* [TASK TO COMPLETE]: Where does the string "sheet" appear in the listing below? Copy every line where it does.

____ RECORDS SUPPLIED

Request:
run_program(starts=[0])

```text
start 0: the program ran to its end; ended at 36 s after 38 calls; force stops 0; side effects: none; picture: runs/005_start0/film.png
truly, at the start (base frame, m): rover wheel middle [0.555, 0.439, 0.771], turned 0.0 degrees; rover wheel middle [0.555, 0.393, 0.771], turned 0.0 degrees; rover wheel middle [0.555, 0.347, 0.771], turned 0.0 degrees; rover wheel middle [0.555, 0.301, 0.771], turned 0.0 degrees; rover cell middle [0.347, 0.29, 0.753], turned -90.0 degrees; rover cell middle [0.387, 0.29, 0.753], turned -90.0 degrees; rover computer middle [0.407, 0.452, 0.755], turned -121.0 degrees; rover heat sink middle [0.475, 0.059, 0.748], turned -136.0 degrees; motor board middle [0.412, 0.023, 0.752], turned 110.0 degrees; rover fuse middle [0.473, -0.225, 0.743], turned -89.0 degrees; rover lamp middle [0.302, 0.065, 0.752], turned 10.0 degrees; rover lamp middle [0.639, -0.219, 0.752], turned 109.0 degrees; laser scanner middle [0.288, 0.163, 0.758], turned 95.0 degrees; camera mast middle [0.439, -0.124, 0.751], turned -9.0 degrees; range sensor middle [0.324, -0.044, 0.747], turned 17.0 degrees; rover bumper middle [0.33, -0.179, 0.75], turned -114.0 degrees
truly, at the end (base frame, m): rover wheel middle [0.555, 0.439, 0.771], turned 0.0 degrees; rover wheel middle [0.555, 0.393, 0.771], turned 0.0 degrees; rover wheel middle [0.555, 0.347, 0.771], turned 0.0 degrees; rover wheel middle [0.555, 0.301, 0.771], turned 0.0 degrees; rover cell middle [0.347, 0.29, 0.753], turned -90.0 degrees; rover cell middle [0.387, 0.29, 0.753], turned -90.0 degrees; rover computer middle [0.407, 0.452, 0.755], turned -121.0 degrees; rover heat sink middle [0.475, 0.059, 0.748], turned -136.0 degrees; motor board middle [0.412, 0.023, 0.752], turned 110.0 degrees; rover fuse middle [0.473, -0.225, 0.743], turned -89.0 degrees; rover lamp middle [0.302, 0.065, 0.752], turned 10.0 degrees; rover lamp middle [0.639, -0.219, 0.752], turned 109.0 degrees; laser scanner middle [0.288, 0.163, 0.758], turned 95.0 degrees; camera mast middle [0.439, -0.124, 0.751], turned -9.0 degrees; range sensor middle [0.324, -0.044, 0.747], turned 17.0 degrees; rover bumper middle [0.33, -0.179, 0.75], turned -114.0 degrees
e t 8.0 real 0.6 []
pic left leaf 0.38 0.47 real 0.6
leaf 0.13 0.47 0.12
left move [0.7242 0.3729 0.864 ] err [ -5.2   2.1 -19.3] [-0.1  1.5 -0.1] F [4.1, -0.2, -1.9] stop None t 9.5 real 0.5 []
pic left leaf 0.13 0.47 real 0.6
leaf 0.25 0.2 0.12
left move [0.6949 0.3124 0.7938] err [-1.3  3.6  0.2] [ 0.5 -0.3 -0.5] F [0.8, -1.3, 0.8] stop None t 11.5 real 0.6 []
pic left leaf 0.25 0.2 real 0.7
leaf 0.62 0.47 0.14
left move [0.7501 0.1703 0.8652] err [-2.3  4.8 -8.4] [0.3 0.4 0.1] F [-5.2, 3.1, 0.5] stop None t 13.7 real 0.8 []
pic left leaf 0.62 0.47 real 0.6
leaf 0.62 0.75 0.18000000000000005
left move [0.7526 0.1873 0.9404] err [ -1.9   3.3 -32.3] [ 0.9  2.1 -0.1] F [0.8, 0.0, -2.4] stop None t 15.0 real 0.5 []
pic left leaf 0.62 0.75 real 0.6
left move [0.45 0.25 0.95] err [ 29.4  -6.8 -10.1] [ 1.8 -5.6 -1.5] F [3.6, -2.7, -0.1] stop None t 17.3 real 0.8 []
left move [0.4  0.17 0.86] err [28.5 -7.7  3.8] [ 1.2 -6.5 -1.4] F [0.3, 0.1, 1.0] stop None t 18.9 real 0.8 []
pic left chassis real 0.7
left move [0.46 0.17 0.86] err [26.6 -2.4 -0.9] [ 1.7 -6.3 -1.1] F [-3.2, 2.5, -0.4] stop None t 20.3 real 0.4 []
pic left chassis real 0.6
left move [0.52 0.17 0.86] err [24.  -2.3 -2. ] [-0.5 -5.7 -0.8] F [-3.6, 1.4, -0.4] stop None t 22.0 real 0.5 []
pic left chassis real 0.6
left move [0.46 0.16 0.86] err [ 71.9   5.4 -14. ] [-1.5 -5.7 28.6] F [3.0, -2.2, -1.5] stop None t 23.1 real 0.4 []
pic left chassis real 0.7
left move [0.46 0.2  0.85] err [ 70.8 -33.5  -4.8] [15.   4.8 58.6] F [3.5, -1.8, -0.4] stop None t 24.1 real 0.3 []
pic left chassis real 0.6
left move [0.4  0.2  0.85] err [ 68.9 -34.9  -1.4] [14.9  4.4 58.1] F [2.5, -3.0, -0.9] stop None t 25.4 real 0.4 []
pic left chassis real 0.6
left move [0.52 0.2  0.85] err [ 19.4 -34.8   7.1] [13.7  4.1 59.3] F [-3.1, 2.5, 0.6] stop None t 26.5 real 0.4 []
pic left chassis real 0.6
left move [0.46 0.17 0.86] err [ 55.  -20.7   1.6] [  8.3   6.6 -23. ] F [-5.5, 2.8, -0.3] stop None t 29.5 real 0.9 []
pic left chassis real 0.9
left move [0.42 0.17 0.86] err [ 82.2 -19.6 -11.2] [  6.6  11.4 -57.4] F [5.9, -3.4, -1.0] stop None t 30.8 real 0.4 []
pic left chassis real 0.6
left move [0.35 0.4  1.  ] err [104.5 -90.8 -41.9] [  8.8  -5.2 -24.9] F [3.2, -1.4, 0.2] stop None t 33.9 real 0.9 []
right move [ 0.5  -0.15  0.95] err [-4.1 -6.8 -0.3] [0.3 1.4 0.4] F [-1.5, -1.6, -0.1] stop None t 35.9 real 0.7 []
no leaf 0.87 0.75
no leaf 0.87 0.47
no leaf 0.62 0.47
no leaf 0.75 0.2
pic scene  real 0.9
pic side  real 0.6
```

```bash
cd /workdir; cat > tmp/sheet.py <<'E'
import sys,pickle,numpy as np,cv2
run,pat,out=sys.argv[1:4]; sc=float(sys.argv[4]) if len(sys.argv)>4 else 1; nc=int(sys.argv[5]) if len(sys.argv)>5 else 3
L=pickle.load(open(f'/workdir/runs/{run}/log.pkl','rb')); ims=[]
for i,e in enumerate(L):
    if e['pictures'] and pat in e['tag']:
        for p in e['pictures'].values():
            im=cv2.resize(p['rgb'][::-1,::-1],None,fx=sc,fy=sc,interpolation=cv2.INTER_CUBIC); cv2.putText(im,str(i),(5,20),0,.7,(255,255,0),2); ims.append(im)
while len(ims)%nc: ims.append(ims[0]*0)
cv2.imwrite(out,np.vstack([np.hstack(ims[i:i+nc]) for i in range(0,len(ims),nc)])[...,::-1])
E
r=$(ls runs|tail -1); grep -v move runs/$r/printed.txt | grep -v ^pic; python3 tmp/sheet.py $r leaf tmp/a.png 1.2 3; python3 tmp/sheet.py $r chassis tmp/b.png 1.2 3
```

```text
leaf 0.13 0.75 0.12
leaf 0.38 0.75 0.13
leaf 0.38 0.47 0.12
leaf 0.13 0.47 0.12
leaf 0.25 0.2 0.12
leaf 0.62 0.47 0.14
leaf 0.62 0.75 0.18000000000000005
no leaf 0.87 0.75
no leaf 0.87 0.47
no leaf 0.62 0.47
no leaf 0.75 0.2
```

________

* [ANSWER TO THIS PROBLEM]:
cd /workdir; cat > tmp/sheet.py <<'E'
r=$(ls runs|tail -1); grep -v move runs/$r/printed.txt | grep -v ^pic; python3 tmp/sheet.py $r leaf tmp/a.png 1.2 3; python3 tmp/sheet.py $r chassis tmp/b.png 1.2 3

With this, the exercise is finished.